I was on vacation when things went so badly for you. I know I just started reading, but I've been holding my mouth reading this. I'm glad you're remembering your blessings, in some way, shape, etc. I am so sorry.
So beautiful, your daughter, and your words!
Gosh I loved this post. Kids... are amazing. And your ability is amazing, which I know I've said like 14 billion times already, haha. The picture of Lola is beautiful also. :-)
A universal feeling that is felt by so many mothers, but you put it into words in such a singularly beautiful way.
Beautiful - girl and words. There is something about that fluidity of youth.
This
is
perfect.
I loved reading this.
Just wanted to stop by and thank you for your nice comment about Oscar. I love your blog!
http://sandyraymond.com
You made me still with your words, I am touched with your writing. Such a gift!
xo
Vodka was right, you are incredibly talented. That was beautiful.
This was so moving. My own baby is 27 now, and after a lifetime of hand-in-hand, heart-to-heart closeness, she has let go because her new husband doesn't approve of my "lifestyle". It has been the single most painful thing I've ever experienced.
Reading this made me remember the girl I once nurtured, protected, and loved, fiercely and tenderly.
Thank you.
so so beautiful.
you are a very gifted writer!
Vodka Mom sent me. She has great powers... beware!
Great post and love the picture. One of my daughters does the self- talk while she is playing alone as well. It is fun to listen in on her when she doesnt know. She sings and jabbers unintelligibly even though she is fully articulate. Your daughter sounds delightful!

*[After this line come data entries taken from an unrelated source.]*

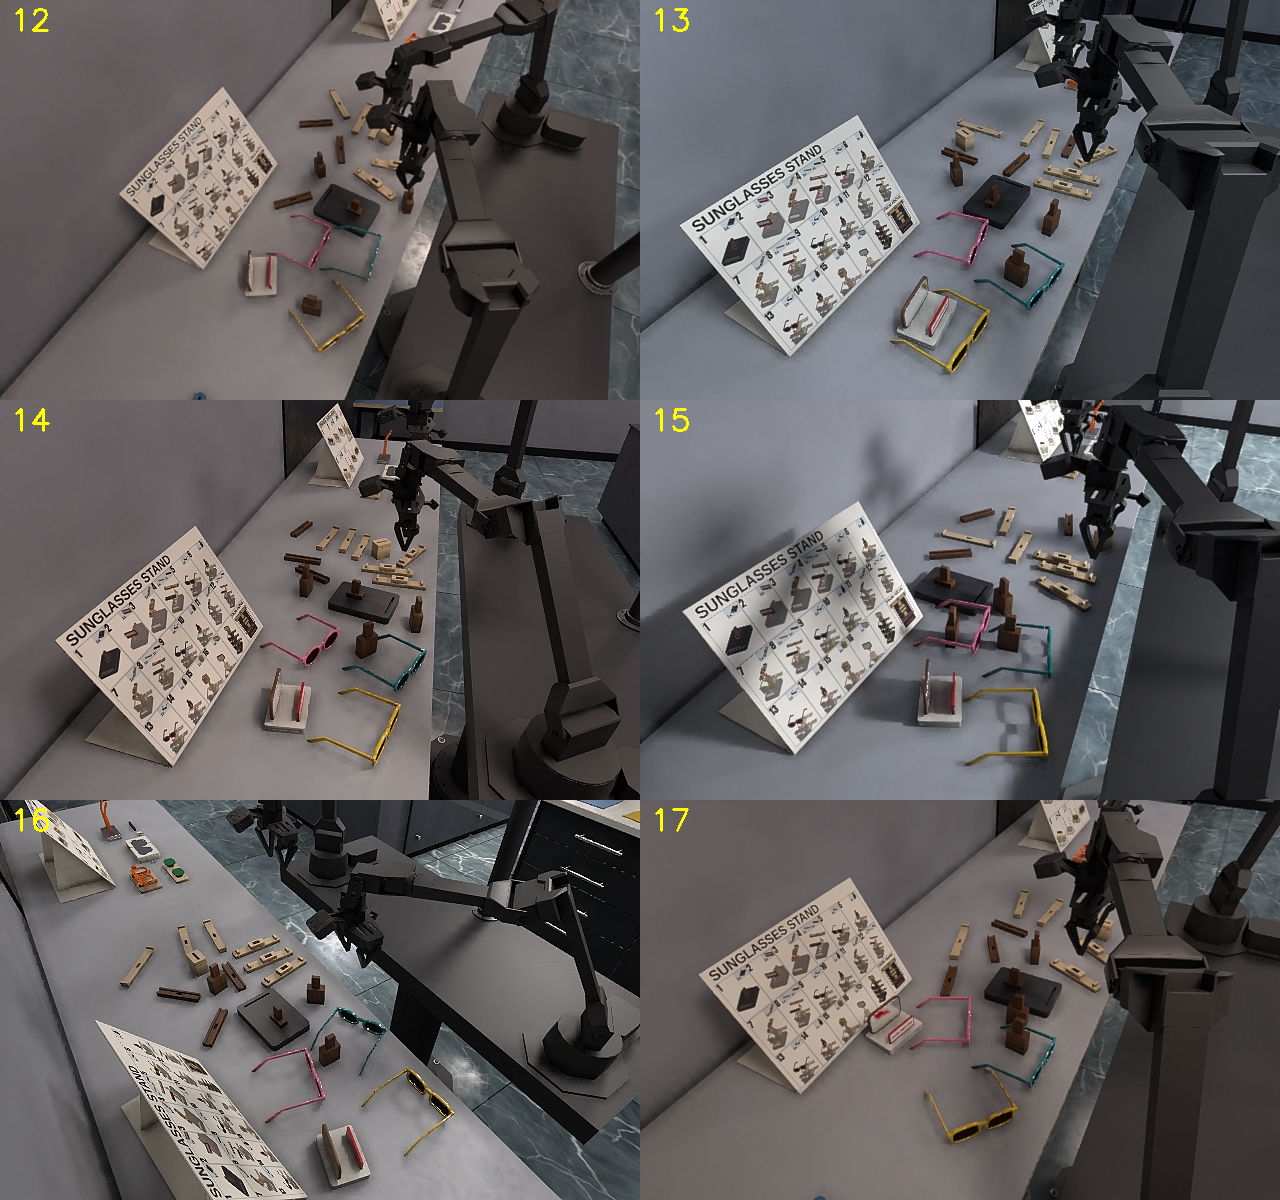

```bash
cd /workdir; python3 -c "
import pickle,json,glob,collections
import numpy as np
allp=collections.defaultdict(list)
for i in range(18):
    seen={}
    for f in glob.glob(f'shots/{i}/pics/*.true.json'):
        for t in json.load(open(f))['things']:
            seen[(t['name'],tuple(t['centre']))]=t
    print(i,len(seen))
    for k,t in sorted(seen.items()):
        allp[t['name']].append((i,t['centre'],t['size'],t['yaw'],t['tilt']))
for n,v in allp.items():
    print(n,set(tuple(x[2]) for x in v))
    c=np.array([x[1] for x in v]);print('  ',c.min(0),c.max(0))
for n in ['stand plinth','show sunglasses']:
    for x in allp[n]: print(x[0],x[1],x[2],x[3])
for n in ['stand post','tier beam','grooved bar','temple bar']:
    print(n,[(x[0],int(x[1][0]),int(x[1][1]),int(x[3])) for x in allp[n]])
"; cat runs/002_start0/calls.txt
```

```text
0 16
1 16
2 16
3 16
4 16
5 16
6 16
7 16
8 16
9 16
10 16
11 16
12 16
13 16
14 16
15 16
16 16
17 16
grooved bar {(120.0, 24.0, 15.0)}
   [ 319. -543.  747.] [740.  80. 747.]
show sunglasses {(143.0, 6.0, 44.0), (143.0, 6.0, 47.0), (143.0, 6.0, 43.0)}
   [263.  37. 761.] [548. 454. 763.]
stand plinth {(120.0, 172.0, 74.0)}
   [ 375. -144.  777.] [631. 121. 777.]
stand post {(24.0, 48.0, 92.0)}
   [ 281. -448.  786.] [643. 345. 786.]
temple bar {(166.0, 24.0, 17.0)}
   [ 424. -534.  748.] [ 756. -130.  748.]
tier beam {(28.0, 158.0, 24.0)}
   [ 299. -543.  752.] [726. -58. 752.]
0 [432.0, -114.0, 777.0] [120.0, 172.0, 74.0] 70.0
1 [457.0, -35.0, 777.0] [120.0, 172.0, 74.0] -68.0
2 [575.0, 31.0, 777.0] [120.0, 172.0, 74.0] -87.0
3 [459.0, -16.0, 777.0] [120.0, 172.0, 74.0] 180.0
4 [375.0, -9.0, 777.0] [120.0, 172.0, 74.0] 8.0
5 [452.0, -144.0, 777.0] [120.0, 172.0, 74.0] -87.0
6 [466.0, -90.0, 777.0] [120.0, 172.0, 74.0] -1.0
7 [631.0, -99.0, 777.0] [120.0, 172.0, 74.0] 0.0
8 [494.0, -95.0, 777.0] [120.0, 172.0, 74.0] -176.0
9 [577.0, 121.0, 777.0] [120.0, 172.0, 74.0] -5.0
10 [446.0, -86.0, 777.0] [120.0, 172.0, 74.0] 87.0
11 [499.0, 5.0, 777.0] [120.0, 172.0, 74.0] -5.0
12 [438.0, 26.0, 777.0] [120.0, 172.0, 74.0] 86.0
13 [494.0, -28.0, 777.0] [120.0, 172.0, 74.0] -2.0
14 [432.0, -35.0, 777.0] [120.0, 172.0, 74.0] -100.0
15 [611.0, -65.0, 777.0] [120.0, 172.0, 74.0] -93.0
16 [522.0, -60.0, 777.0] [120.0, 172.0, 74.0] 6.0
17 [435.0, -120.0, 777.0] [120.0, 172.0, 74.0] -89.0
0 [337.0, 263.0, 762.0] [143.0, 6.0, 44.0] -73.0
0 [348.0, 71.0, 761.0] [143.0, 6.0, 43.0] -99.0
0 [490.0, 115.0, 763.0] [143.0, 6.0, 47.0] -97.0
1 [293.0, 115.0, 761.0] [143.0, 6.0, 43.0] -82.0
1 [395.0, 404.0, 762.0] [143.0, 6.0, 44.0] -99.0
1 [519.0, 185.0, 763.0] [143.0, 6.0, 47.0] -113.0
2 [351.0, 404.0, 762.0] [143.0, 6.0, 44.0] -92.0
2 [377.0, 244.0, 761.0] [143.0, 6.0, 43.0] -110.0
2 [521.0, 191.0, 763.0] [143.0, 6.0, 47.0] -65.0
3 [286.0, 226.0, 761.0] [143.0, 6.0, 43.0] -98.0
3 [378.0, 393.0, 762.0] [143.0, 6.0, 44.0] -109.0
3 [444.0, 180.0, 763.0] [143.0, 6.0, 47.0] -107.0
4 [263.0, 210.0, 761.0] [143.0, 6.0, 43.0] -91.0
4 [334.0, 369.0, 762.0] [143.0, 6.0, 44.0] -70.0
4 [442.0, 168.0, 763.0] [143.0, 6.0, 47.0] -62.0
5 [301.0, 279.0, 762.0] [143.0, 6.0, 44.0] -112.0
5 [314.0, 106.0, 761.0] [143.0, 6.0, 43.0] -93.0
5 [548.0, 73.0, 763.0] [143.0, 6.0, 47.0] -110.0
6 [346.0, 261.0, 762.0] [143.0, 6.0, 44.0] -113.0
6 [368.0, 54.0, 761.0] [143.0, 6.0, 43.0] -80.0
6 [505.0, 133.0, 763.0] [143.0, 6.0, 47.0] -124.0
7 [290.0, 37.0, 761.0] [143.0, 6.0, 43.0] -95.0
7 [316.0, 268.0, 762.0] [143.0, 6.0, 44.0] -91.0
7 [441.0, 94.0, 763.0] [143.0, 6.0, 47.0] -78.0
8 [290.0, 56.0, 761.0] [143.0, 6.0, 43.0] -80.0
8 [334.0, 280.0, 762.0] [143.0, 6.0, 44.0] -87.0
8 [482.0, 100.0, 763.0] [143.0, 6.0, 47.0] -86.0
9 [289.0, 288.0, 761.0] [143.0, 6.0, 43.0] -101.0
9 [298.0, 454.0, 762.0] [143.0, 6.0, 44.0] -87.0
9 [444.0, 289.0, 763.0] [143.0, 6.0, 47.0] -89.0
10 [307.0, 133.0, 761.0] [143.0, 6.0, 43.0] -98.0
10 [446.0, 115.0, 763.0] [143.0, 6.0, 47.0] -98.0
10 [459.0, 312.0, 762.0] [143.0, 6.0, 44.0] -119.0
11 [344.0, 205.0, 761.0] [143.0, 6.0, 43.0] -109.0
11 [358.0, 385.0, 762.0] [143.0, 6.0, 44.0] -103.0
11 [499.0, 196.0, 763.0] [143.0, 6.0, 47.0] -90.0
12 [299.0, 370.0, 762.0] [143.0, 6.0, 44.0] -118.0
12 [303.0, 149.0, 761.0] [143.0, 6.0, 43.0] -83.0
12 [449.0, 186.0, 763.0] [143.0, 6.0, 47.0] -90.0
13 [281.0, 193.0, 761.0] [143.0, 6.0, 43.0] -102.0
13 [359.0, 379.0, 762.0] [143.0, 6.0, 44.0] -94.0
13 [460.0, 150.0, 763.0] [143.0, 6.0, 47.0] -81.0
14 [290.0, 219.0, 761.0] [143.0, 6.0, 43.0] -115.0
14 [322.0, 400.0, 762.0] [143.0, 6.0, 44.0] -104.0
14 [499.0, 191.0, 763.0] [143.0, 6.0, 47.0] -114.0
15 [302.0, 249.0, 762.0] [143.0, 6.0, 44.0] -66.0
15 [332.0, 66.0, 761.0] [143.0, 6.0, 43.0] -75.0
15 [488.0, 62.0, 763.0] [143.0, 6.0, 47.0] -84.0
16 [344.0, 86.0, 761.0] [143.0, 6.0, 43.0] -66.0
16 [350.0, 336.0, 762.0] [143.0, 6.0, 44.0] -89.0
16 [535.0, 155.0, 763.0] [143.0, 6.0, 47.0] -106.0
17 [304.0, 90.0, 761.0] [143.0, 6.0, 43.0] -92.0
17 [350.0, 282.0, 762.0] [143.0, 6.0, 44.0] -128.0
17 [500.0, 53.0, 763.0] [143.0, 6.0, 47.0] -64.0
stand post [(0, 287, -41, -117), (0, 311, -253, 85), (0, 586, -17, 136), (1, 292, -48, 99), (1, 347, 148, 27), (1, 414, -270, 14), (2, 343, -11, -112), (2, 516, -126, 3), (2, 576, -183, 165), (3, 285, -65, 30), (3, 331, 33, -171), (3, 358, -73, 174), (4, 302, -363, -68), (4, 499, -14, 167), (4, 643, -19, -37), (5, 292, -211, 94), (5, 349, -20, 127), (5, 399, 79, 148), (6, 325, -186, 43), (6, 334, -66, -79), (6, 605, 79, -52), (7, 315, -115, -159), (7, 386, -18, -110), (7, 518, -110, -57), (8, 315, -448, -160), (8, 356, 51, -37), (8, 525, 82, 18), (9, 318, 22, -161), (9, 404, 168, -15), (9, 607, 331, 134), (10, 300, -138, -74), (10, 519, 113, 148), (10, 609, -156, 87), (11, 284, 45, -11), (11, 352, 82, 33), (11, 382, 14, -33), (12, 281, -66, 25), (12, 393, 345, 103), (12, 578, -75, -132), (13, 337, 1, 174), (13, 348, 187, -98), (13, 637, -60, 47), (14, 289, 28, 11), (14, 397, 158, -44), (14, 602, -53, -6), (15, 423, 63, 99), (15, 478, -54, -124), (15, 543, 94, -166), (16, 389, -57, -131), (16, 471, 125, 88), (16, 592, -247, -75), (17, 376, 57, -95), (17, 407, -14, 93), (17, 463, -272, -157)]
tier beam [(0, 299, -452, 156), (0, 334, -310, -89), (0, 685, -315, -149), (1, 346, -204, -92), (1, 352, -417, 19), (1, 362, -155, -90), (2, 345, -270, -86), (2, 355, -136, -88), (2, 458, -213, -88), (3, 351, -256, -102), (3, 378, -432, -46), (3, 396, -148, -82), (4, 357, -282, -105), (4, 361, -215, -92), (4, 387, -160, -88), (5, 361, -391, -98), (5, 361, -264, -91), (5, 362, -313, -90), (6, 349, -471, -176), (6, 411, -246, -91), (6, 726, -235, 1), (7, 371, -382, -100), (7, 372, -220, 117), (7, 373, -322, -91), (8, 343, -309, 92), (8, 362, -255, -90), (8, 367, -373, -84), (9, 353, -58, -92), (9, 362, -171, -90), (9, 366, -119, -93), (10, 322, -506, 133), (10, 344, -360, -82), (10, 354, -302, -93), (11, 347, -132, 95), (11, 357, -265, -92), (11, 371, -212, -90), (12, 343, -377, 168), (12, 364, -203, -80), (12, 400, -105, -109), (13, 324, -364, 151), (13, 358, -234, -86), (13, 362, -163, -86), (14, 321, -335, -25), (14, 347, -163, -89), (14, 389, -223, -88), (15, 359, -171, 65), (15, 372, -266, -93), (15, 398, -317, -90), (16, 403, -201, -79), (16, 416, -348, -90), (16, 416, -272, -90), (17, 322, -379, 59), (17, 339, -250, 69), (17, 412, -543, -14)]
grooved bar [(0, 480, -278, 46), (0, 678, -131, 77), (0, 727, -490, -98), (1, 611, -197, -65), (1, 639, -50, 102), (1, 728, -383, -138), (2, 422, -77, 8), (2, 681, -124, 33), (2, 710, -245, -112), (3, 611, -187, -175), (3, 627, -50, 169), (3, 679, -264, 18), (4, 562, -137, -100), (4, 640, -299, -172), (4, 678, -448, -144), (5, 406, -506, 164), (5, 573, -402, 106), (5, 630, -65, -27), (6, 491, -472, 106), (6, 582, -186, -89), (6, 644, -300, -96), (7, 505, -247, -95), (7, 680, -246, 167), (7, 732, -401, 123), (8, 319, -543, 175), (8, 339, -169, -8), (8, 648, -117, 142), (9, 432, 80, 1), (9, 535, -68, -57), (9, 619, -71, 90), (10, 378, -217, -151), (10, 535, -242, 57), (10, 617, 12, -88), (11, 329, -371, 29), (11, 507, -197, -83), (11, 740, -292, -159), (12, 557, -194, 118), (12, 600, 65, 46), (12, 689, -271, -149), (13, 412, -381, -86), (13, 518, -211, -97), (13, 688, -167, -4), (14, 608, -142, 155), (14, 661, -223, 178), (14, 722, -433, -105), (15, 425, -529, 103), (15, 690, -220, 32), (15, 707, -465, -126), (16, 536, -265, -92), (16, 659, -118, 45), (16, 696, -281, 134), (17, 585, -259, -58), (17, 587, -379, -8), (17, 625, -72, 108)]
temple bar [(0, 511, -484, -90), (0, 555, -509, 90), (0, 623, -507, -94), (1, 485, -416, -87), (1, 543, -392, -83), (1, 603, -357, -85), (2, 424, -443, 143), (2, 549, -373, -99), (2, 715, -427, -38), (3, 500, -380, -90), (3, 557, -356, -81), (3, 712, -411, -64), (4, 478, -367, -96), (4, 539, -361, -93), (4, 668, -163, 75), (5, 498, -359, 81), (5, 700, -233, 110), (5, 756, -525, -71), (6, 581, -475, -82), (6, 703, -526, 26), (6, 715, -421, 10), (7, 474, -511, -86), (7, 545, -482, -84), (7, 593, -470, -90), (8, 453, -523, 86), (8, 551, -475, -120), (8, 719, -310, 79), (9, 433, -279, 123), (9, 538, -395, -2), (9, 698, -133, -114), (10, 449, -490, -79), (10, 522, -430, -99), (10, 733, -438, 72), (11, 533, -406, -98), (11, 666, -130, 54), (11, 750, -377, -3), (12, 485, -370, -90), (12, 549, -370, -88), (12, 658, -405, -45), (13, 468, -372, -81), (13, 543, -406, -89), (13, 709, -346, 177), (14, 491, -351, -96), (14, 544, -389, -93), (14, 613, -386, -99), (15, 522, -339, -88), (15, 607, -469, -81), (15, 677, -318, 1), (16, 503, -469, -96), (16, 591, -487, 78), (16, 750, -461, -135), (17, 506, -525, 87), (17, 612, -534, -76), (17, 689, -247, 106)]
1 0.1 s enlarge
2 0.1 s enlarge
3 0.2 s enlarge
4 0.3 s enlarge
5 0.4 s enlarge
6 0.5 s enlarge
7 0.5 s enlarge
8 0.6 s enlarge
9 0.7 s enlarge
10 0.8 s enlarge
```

What a beautiful, and lyrical post. Gosh, it almost (ALMOST!) makes me want to have kids. I came by here because Vodka Mom told me to. And I'm glad I did. You're a wonderful writer. Such a unique voice. I get sick of hearing people talk about their kids and then I see your words. Beautiful.
Happy Sunday!
She's beautiful -- you are truly blessed.
How beautiful.
When you know what's coming, the way that kids grow up, I think you value this Lola stage all the more.
Beautiful writing.
(My oldest daughter turned 15 this week!)
Ohhh that is just beautiful... your words are so liquid, smooth and lovely :-)
This gave me chills. I don't know what I love more, the image of you feeling it to write it down, or her reading it one day and knowing that you did, are, felt it.
so visceral.
My children are doing grandparents and birth fathers, but my own Lola, still my Lola at 14, is here alone with me, but living her own full life, and I am appreciating the chance to miss them. It is a renewal of my awe, a time to slow down and simplify, so they can come back and I can give that to them, the appreciation they require, the reverence they deserve.
Beautiful post.
I just had to check out who this other Maggie May was!
Came over from Suldog!
Lovely words for a lovely girl.
What a beautiful thing she'll have to look back on, a love letter from her mother.
Thank you for stopping by my blog and commenting. Now having read your beautiful words, I am very touched that you would take the time to comment on my own loss. I usually do "funny," but I'm just not feeling it right now.
You are gifted in more ways than one.
Lovely.
Beautiful, I'm speechless.
Beautiful. So sweet and tender.
It's 9:40 am and you made me cry.shoot.lol.
This is one of the most beautiful love letters I have ever read.
Lovely, and lovingly written. Nice job!
Thanks so much for the kind words over at my place. They were much appreciated.
This is heartbreakingly beautiful and vivid.
This is such beautiful writing.
You are now in my blogroll of Enchantors. Wish there were more I could do as an indicator of my admiration for your special talent and skill.
so stinkin beautiful. will you read this to lola? maybe later?